Highlighting IT workers as knowledge workers allows us to learn from the existing body of knowledge on the subject. IT workers are not alone; they are knowledge workers and there’s much to learn from other knowledge workers, and from research and literature about knowledge work in general. There’s no need for IT managers (and writers) to re-invent the wheel.

Yet, in another way, the existing literature, research and experience can’t help IT workers and their managers. This is because IT workers, and software developers in particular, are at the cutting edge of knowledge work. In many ways, they’re the prototype of the future knowledge worker; they’re pushing the boundaries of twenty-first century knowledge work.

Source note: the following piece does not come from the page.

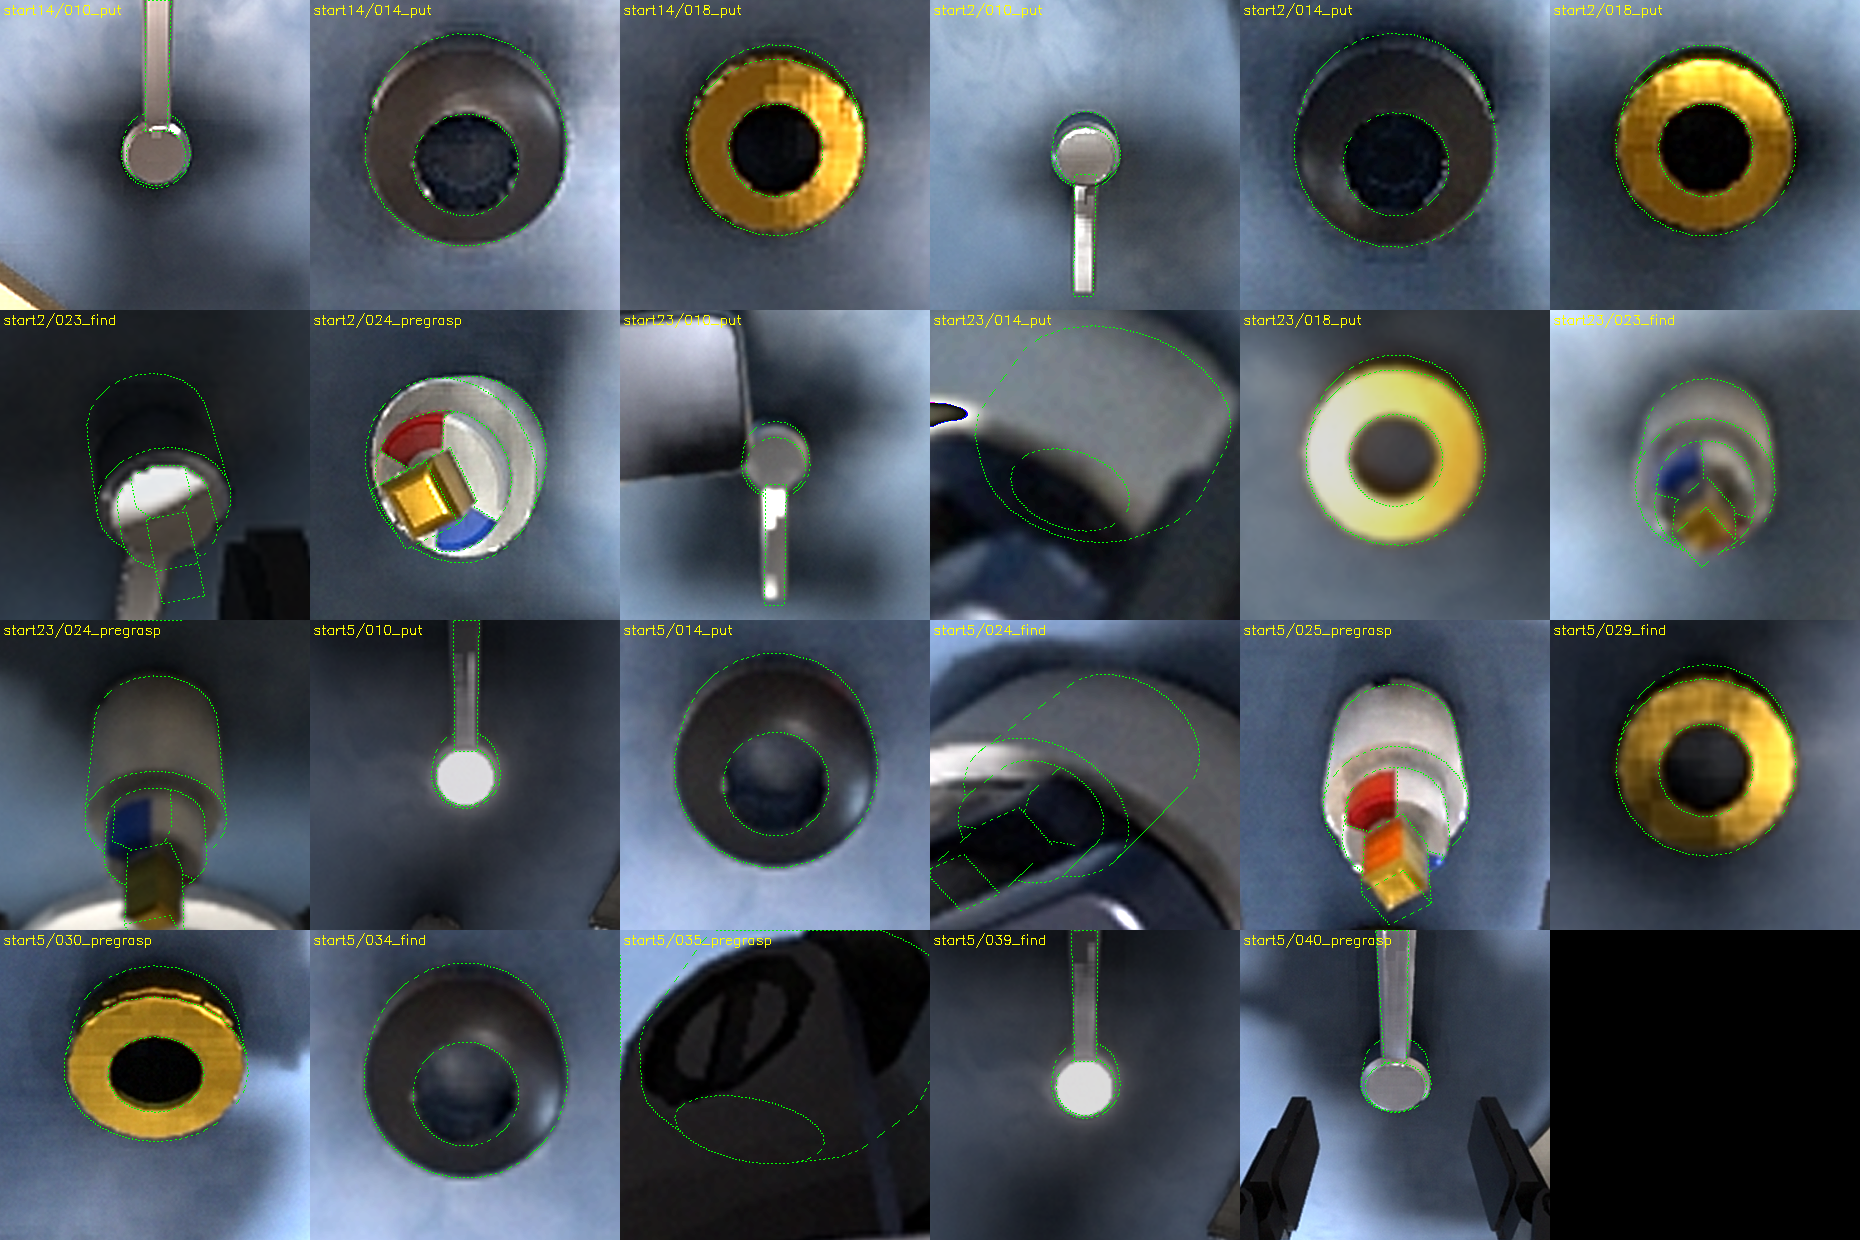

This occurs because, to paraphrase Karl Marx, software developers control the means of production. Modern knowledge work is enabled by and dependent on information technology: e-mail for communication, web sites for distribution, databases for storage, word processors for writing reports, spreadsheets for analysis – the list is endless! These technologies are created by software developers and used by legions of knowledge workers worldwide. The key difference between software knowledge workers and the others is that other knowledge workers can only use the tools that exist. If a tool doesn’t exist, they can’t use it. Conversely, software developers have the means to create any tool they can imagine.

Consequently, it was a programmer, Ward Cunningham, who invented the Wiki. Programmers Dan Bricklin and Bob Frankston invented the electronic spreadsheet. Even earlier, it was another programmer, Ray Tomlinson, who invented inter-machine e-mail. This doesn’t mean that non-programmers can’t invent electronic tools. Others can invent tools, but for programmers the barriers between imagining a tool and creating the tool are far lower.

Lower barriers mean that programmers create many more tools than other types of worker. Some tools fail, while others are very specific to a specific problem, organization or task in hand, but when tools do work it is programmers who get to use them first. In addition, because IT people have had Internet access for far longer than any other group, the propensity to use it to find tools and share new tools is far greater. So tools such as Cunningham’s Wiki were in common use by software developers years before they were used by other knowledge workers.

Early Internet access has had other effects too: IT workers were early adopters of remote working, either as individual home workers or as members of remote development teams; IT people are far more likely to turn to the Web for assistance with problems and more likely to find it, because IT information has been stored on the Web since the very beginning.

The net effect of these factors and others means that software developers are often the first to adopt new tools and techniques in their knowledge work. They’re also the first to find problems with such tools and techniques. Consequently, these workers are at the cutting edge of twenty-first century knowledge work; they are the prototype for other knowledge workers. Other knowledge workers, and their managers, can learn from the way in which IT people work today, provided that we recognize these workers as knowledge workers.

From “Changing Software Development: Learning to be Agile” by Allan Kelly, 2008.